Elbise(libas) bedeni örten örtü mü? Yoksa vücudu teşhir eden örtü mü?
Bismi Teâla
Kâinattaki her canlının kendine has bir dış örtüsü bulunmaktadır. Bir bakıma uzun süre canlılığı, diriliği dış örtüsüne bağlıdır. Ağaç ve meyveleri çepeçevre saran kabukları adeta onları hayata bağlayan zırh gibidir. Ağacın gövdesindeki kabuk soyulunca ağacın kuruduğuna şahit olunurken; meyvelerin kabuğunun soyulmasıyla çürüdüğü görülür. Dolayısıyla giyinmek, genetik eğilimlerden birisidir. Nebatatın olsun hayvanatın olsun, her türün kendi yaratılışına uygun bir libası vardır. İnsanoğlunun libasının ölçüsü de olmalı, değil mi?.. Zira insanın ilk evi
elbisesidir.
Günümüzde moda sektörü karşısında, inanan kadının pozisyonu nasıl olmalı? Modernizm karşısında kadın; değişim ve başkalaşımı ayırt etme becerisini gösterebilecek mi?

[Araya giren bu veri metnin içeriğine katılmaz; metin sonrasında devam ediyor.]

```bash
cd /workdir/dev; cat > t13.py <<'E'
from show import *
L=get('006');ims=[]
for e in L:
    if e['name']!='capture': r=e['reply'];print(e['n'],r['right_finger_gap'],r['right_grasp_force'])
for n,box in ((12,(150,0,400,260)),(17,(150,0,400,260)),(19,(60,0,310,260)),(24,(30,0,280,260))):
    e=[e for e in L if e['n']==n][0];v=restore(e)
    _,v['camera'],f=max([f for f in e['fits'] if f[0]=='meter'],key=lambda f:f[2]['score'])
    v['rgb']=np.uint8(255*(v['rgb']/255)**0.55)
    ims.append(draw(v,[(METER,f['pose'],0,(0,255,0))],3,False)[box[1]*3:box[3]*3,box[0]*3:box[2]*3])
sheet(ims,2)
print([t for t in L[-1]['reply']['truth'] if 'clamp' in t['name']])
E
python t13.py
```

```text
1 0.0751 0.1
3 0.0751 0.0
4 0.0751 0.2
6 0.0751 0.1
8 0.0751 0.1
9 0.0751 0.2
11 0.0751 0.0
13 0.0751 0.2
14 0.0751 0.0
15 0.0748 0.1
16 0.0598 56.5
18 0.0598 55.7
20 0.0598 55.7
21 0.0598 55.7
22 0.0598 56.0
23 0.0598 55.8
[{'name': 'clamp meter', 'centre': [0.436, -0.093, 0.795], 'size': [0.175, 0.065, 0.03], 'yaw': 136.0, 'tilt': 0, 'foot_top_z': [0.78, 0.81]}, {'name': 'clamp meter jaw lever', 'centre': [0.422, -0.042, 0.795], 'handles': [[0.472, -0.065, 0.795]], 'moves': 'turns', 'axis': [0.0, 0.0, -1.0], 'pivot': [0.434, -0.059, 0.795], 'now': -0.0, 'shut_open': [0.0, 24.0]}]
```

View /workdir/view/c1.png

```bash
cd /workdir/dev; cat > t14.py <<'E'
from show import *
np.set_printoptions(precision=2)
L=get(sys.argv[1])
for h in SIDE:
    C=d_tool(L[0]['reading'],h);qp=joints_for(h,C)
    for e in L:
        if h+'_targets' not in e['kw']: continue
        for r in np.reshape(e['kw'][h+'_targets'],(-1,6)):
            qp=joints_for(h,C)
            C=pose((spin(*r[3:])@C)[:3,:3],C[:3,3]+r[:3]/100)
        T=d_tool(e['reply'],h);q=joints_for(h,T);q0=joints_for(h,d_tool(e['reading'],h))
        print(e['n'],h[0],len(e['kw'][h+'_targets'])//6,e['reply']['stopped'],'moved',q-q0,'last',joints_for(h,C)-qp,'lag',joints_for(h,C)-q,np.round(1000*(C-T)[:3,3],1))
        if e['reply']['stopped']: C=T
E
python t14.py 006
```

Sözlükte moda: Süslenme özentisi ya da değişiklik gereksinimiyle toplum yaşamına giren geçici yenilik. Belirli bir süre bir şeye karşı toplumca gösterilen aşırı, yaygın düşkünlük anlamlarına gelmektedir. Günümüzde dokuma ve giyim endüstrisi günlük, aylık, mevsimlik elbiseleri moda olarak sunmaktadır. Para sermayeleri ne yazık ki kadın üzerinde büyük rantlar çevirmektedir. Zira masumane bir biçimde bu hizmeti(!) sunmamaktadırlar. Onlara göre Batılı/batılılaşmış kadın; yalnız vücudunu ortaya koyan elbiselerle giymekle kalmamalı, aynı zamanda elbiselerini sürekli değiştirmeli ki, dokuma ve kumaş endüstrisi yaşasın. Besmele ile başlamayan ya da öteki alemde ‘`hesap sorulabilir`` düşüncesiyle imalat yapmayan sektörlerde hüsnü niyet aranabilir mi?..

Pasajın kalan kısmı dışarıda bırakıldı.